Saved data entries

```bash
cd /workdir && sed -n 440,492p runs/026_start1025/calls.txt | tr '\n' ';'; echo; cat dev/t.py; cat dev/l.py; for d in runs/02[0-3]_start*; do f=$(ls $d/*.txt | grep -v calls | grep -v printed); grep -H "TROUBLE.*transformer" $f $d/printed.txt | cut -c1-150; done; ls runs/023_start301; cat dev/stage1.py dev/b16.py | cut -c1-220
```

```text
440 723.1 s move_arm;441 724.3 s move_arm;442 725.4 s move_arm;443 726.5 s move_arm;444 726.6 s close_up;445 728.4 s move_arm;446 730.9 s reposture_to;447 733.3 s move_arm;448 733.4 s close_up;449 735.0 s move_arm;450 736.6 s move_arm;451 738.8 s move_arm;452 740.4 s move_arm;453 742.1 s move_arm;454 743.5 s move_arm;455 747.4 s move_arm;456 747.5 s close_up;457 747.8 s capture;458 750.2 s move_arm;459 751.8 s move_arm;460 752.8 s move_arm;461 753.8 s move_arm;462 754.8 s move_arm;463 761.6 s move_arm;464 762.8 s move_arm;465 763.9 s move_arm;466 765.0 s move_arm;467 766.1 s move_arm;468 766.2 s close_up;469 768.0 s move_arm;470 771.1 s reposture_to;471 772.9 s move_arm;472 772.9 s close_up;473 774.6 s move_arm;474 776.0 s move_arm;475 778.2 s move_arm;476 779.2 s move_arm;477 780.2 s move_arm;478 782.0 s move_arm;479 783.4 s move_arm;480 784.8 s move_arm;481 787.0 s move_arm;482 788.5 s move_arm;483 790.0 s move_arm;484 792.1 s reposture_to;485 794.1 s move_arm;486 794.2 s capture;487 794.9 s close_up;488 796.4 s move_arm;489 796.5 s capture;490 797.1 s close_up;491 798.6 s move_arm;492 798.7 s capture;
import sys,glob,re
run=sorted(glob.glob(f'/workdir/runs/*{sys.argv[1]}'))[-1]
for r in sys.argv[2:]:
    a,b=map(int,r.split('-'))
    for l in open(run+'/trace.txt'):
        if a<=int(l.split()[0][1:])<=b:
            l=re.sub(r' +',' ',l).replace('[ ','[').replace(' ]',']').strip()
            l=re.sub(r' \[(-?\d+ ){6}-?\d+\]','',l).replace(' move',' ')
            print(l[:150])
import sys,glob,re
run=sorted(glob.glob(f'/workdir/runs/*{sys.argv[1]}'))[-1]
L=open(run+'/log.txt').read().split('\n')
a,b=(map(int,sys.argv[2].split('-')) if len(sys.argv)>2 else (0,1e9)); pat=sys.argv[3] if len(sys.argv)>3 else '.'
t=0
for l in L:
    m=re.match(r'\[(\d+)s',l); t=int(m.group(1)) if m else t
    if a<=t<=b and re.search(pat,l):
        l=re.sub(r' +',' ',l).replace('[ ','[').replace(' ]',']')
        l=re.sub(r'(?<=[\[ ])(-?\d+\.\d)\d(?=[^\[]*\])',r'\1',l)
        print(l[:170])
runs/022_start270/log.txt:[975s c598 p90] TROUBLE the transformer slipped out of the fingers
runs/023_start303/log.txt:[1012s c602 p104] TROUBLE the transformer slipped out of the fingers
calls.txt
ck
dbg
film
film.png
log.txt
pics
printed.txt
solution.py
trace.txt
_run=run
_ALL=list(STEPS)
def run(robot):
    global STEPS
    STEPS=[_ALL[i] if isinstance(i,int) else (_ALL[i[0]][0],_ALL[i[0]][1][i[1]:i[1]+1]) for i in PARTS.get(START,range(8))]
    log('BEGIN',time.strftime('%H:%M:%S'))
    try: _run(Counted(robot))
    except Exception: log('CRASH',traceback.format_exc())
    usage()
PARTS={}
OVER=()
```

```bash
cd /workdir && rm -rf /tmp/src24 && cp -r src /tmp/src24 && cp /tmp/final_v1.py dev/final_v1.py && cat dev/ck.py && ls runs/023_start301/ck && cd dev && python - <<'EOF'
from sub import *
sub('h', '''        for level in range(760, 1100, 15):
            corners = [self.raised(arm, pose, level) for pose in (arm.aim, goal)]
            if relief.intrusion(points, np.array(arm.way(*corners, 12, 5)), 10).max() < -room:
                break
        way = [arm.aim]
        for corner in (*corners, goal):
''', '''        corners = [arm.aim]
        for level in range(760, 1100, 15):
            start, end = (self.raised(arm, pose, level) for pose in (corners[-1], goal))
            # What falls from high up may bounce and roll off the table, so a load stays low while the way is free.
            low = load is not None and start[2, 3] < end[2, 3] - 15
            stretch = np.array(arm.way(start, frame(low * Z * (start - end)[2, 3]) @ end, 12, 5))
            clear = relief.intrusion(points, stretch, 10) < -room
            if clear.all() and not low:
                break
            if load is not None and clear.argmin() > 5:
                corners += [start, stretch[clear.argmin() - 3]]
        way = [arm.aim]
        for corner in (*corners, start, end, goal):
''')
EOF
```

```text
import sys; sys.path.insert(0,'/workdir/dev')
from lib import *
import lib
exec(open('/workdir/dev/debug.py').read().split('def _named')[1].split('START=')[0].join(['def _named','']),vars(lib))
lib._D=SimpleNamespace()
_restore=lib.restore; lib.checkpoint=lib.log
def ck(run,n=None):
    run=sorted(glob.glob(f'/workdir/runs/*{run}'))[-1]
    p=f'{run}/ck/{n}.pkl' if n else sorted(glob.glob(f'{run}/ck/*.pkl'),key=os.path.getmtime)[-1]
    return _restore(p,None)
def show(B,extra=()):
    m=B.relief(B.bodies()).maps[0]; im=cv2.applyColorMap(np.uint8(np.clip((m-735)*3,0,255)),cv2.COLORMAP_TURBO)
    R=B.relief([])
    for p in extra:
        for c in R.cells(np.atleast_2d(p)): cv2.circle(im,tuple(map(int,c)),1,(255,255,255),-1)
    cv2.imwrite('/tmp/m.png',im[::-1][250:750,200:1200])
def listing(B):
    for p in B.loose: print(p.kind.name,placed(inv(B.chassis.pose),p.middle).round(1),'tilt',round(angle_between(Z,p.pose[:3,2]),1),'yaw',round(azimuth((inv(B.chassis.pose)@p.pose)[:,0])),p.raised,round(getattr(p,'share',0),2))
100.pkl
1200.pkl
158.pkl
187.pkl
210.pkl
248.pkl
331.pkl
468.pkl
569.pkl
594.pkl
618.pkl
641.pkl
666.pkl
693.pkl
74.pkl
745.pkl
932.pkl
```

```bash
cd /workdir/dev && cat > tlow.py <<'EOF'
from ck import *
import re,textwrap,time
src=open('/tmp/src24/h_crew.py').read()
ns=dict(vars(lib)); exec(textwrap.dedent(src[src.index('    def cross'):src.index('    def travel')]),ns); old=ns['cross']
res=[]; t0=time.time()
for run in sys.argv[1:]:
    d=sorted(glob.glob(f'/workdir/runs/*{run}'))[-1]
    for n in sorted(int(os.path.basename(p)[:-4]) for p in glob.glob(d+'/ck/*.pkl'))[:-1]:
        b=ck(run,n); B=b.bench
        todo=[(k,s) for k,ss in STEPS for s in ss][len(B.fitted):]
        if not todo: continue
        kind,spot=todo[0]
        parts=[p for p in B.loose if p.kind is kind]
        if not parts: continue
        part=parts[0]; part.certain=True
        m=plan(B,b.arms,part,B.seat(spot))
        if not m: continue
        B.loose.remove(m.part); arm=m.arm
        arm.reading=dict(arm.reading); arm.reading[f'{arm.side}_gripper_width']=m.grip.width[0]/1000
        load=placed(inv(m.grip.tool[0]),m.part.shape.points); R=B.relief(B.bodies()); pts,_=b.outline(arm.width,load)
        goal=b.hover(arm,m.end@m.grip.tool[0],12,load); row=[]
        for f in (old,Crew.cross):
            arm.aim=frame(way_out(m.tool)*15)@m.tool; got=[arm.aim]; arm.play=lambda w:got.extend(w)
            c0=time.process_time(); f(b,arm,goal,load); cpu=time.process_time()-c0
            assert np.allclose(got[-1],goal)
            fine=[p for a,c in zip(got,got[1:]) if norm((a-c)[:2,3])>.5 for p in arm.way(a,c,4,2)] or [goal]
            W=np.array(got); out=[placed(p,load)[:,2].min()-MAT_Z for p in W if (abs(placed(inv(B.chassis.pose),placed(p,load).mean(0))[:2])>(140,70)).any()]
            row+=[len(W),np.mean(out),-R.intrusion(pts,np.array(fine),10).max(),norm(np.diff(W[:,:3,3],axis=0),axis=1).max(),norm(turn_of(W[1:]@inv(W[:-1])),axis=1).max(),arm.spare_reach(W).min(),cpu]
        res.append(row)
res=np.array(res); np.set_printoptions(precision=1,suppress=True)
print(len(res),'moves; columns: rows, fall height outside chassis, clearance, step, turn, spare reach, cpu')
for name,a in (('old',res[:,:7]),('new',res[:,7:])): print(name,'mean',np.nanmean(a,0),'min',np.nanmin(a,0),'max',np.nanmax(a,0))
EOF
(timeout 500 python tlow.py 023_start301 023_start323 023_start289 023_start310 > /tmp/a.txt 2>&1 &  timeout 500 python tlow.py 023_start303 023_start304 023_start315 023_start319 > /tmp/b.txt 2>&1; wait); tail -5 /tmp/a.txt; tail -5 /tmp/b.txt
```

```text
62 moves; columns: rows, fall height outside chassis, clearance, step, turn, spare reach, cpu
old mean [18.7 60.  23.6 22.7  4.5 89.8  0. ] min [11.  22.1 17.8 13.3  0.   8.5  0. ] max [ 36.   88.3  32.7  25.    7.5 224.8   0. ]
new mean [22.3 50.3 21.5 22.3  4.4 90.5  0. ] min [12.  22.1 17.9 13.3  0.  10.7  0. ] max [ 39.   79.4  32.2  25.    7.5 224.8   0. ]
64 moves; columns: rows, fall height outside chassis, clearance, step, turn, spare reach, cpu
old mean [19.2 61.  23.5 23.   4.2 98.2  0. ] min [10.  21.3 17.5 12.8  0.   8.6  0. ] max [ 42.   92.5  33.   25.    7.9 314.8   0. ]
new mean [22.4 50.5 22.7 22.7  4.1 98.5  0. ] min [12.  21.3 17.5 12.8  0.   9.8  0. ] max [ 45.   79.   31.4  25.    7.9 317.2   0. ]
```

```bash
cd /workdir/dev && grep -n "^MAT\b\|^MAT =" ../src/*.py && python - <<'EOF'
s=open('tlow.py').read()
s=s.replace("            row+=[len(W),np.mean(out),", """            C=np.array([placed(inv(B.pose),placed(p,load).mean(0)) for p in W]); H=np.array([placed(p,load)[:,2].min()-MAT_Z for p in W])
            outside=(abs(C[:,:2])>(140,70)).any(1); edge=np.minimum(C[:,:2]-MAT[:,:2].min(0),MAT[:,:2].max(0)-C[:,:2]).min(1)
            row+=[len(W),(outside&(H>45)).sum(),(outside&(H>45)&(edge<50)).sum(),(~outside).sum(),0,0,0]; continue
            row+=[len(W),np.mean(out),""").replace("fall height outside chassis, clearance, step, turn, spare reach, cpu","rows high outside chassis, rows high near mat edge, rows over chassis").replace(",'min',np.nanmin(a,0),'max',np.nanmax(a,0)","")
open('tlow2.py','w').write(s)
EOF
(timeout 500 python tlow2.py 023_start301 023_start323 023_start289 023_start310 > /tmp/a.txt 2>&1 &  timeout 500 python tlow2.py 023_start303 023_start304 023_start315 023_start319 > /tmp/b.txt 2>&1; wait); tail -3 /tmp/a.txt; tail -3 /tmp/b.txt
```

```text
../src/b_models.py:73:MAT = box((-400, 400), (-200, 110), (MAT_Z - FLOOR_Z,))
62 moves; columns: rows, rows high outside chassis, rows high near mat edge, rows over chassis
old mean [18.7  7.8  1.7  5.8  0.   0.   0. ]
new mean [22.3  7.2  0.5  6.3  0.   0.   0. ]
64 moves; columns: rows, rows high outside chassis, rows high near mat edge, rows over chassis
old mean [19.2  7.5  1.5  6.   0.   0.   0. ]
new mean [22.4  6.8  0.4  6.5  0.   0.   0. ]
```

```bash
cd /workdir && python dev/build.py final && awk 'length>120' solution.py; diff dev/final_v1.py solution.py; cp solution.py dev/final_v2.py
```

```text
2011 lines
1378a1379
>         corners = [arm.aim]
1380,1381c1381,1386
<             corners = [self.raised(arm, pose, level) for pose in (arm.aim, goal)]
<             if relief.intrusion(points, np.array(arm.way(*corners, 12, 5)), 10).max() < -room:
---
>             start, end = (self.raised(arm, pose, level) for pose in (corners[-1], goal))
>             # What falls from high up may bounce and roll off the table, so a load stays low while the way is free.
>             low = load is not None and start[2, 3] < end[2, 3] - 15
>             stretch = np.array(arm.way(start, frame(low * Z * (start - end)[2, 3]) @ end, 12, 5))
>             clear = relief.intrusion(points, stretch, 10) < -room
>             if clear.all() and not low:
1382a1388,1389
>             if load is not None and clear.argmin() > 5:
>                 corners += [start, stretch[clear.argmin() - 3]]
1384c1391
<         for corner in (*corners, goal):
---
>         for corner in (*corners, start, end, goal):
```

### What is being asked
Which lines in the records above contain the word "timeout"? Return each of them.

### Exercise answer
(timeout 500 python tlow.py 023_start301 023_start323 023_start289 023_start310 > /tmp/a.txt 2>&1 &  timeout 500 python tlow.py 023_start303 023_start304 023_start315 023_start319 > /tmp/b.txt 2>&1; wait); tail -5 /tmp/a.txt; tail -5 /tmp/b.txt
(timeout 500 python tlow2.py 023_start301 023_start323 023_start289 023_start310 > /tmp/a.txt 2>&1 &  timeout 500 python tlow2.py 023_start303 023_start304 023_start315 023_start319 > /tmp/b.txt 2>&1; wait); tail -3 /tmp/a.txt; tail -3 /tmp/b.txt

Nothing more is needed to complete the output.